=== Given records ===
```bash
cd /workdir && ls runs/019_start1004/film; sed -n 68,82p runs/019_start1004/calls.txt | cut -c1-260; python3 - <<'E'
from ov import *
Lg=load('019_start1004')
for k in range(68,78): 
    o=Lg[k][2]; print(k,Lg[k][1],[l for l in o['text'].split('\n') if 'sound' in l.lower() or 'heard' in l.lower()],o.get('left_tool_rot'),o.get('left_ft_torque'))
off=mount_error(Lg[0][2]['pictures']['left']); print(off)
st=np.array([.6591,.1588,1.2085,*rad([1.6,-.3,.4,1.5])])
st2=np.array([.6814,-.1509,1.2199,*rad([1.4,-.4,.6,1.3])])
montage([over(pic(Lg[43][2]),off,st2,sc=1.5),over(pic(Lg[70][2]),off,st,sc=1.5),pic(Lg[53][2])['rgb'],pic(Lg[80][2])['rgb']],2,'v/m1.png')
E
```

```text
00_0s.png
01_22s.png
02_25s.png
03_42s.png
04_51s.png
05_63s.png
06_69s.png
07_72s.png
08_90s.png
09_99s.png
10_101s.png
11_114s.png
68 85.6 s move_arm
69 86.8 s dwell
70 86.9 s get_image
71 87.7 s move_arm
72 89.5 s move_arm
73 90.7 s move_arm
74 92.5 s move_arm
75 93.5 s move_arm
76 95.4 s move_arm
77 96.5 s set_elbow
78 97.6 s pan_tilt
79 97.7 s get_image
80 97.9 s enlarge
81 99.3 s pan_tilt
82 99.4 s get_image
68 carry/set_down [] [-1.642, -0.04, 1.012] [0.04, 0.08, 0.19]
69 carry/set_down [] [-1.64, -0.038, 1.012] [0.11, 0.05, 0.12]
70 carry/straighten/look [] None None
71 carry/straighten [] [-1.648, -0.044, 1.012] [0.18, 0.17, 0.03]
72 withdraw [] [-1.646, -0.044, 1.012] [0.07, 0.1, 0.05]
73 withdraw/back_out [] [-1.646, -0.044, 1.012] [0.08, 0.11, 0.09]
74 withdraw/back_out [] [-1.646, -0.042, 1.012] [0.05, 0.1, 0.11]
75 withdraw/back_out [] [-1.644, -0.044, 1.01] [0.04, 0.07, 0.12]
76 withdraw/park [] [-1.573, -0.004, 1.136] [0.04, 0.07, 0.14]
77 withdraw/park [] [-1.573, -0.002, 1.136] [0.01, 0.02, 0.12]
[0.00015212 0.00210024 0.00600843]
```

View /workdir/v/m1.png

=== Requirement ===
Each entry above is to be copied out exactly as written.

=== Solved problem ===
```bash
cd /workdir && ls runs/019_start1004/film; sed -n 68,82p runs/019_start1004/calls.txt | cut -c1-260; python3 - <<'E'
from ov import *
Lg=load('019_start1004')
for k in range(68,78): 
    o=Lg[k][2]; print(k,Lg[k][1],[l for l in o['text'].split('\n') if 'sound' in l.lower() or 'heard' in l.lower()],o.get('left_tool_rot'),o.get('left_ft_torque'))
off=mount_error(Lg[0][2]['pictures']['left']); print(off)
st=np.array([.6591,.1588,1.2085,*rad([1.6,-.3,.4,1.5])])
st2=np.array([.6814,-.1509,1.2199,*rad([1.4,-.4,.6,1.3])])
montage([over(pic(Lg[43][2]),off,st2,sc=1.5),over(pic(Lg[70][2]),off,st,sc=1.5),pic(Lg[53][2])['rgb'],pic(Lg[80][2])['rgb']],2,'v/m1.png')
E
```

```text
00_0s.png
01_22s.png
02_25s.png
03_42s.png
04_51s.png
05_63s.png
06_69s.png
07_72s.png
08_90s.png
09_99s.png
10_101s.png
11_114s.png
68 85.6 s move_arm
69 86.8 s dwell
70 86.9 s get_image
71 87.7 s move_arm
72 89.5 s move_arm
73 90.7 s move_arm
74 92.5 s move_arm
75 93.5 s move_arm
76 95.4 s move_arm
77 96.5 s set_elbow
78 97.6 s pan_tilt
79 97.7 s get_image
80 97.9 s enlarge
81 99.3 s pan_tilt
82 99.4 s get_image
68 carry/set_down [] [-1.642, -0.04, 1.012] [0.04, 0.08, 0.19]
69 carry/set_down [] [-1.64, -0.038, 1.012] [0.11, 0.05, 0.12]
70 carry/straighten/look [] None None
71 carry/straighten [] [-1.648, -0.044, 1.012] [0.18, 0.17, 0.03]
72 withdraw [] [-1.646, -0.044, 1.012] [0.07, 0.1, 0.05]
73 withdraw/back_out [] [-1.646, -0.044, 1.012] [0.08, 0.11, 0.09]
74 withdraw/back_out [] [-1.646, -0.042, 1.012] [0.05, 0.1, 0.11]
75 withdraw/back_out [] [-1.644, -0.044, 1.01] [0.04, 0.07, 0.12]
76 withdraw/park [] [-1.573, -0.004, 1.136] [0.04, 0.07, 0.14]
77 withdraw/park [] [-1.573, -0.002, 1.136] [0.01, 0.02, 0.12]
[0.00015212 0.00210024 0.00600843]
```

View /workdir/v/m1.png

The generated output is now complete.